Section: Health
A judge orders chemotherapy after a boy says no
Around the time of his 13th birthday last Oct. 1, Tyrell Dueck slipped while getting out of a shower. The next day, with his fight knee sore and swollen, his parents took the boy to a doctor. Medical examinations led to an unrelated but shocking discovery: a potentially lethal cancer in the boy's thighbone. It also set in train a jarring collision between medical science and Tyrell's Christian fundamentalist parents. Doctors say that Tyrell's only hope of survival lies in chemotherapy--and possible amputation of his leg. But according to testimony in a Saskatoon court last week, Tyrell and his parents--described by a psychiatrist as holders of "right-wing, fundamentalist, faith-healing" views--want him to go to a clinic in Tijuana, Mexico, for treatment built around large doses of vitamins and a special diet. After a three-day hearing last week, Justice Allisen Rothery ordered the boy to continue conventional medical treatment. Tyrell's father, Timothy, she declared, had persuad ed his son to place "his hopes for recovery on a cure that does not exist. This is simply cruel."
That did not settle the issue. Taken to a Saskatoon hospital by his grandparents following the judge's ruling, Tyrell submitted to a blood test, then walked out, telling reporters: "I'm still refusing treatment--I'm just not going to do it." Later that evening, after government officials ordered the Duecks' lawyer to get the boy back to hospital, his parents readmitted him. However, at week's end all parties declined comment on whether Tyrell was receiving treatment. Meanwhile, the Duecks launched an appeal against Rothery's judgment, a move that automatically suspended her verdict. The provincial court of appeal was expected to hear the case this week.
The dispute over medical treatment for the Grade 8 student raised troubling ethical questions over how far the state can go in protecting children against the wishes of their parents--and the child's own beliefs. It began almost as soon as doctors diagnosed him in November with osteogenic sarcoma, the same cancer that killed Terry Fox, the gutsy Marathon of Hope runner who died in 1981 at age 22. Confronted by the Dueck family's opposition to conventional medical techniques, Saskatchewan's social services department won a court order permitting the boy to live at home, but giving the department authority over health-care decisions. That allowed physicians to begin chemotherapy--until March 1, when Tyrell himself refused further treatment. The case went to court again, this time to decide whether Tyrell was competent to make his own medical decisions.
During the hearings, the fundamentalist beliefs and commanding personality of Timothy Dueck emerged as central issues. A tall and imposing man, Dueck, 36, works as a truck driver and lives with his wife, Yvonne, and the couple's three children-Tyrell has two sisters, one younger, one older--in Martensville, about 12 km north of Saskatoon. In the Dueck household, the court was told, Timothy Dueck is indisputably in charge. According to psychologist Josephine Nanson, the family "has a very traditional structure, with all the decisionmaking authority vested in the father. It would be very difficult for Tyrell to make a decision different from his father's."
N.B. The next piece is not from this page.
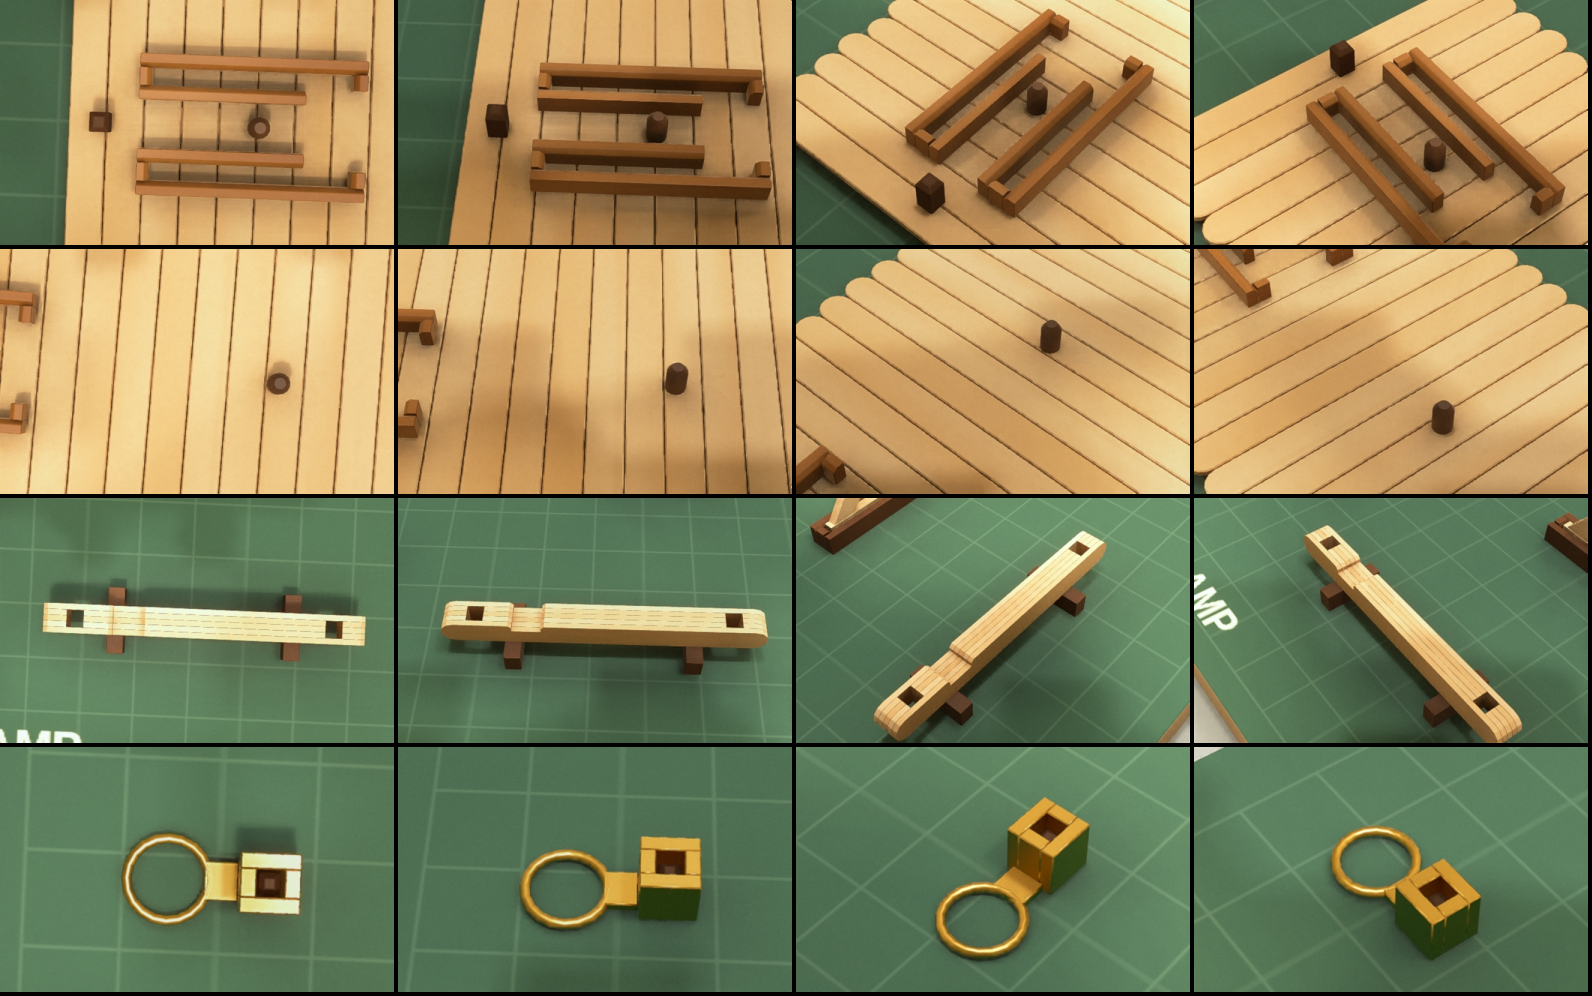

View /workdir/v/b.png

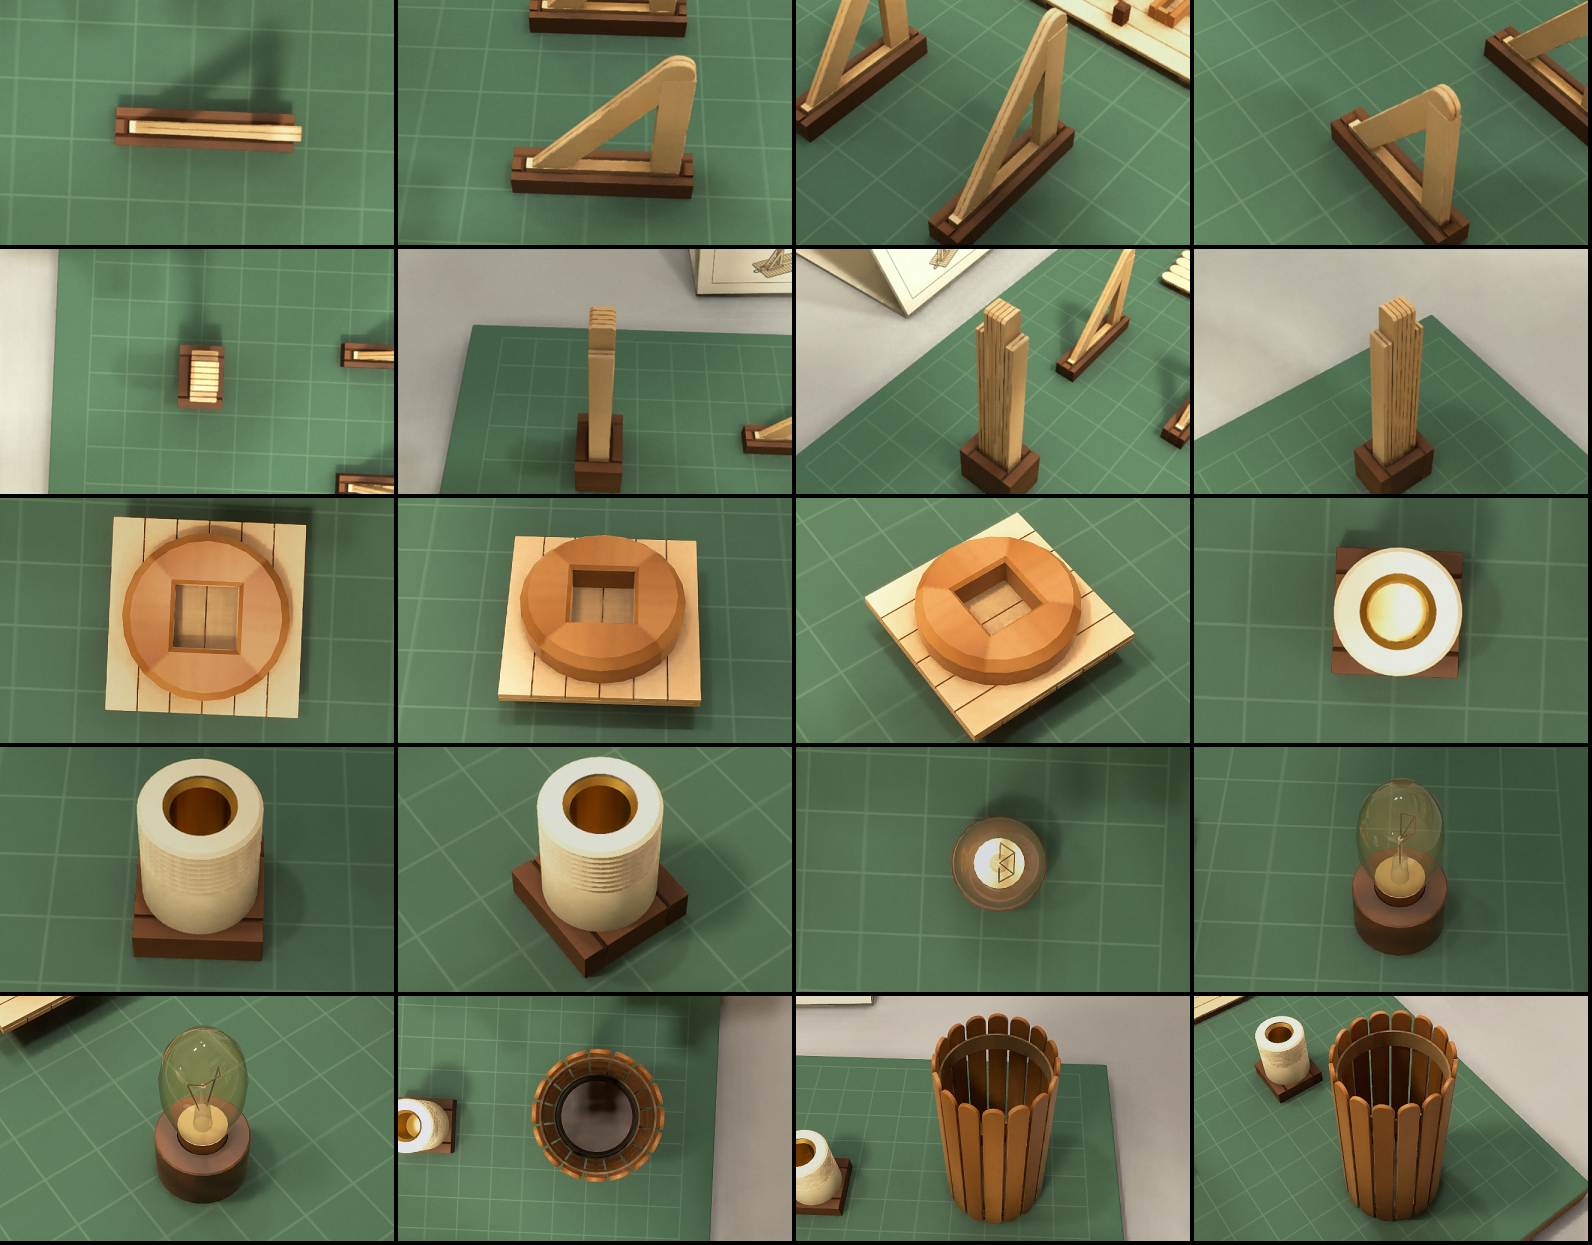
Nanson and another child development expert who interviewed the boy agreed at the hearing that while Tyrell has the mental capacity to decide on his treatment, he possessed inadequate medical information on which to base a decision. Nanson said the boy believed the power of prayer, herbal remedies and alternative therapies in Tijuana would give him an 85- to 95-per-cent chance of recovery--and that he might not have cancer at all, but a "hormone tumour" related to his rapid growth over the past year.
According to the boy's oncologist, Dr. Christopher Mpofu, there is no such thing as a hormone tumour. Mpofu, whose own estimate was that Tyrell had a 65-per-cent chance of surviving with conventional treatment, said he tried to explain things to Tyrell--"but I've never been able to speak to him on his own. His father didn't want us to do that." Mpofu recalled the day when Tyrell announced that he would withdraw from chemotherapy. During a discussion with the boy and his father, said Mpofu, Timothy Dueck reminded his son that he had something to tell the doctor. "He said, 'Yes, Dad,' then he went on to tell me he didn't want any more treatment."
Although Canadian courts in recent years have frequently intervened to permit some medical procedures against parents' wishes, Bernard Dickens, a University of Toronto expert in medical law, notes that there is also legal doctrine which accepts that "mature minors" can be competent to make medical decisions for themselves. "Such decisions," adds Dickens, "must be free and independent--and when a child is strongly under the parents' influence, then objective medical evidence must weigh heavily in the balance." By week's end, one crucial piece of medical information that remained unknown was the extent to which the cancer in Tyrell Dueck's leg might spread as lawyers, doctors and his family struggled to decide his fate.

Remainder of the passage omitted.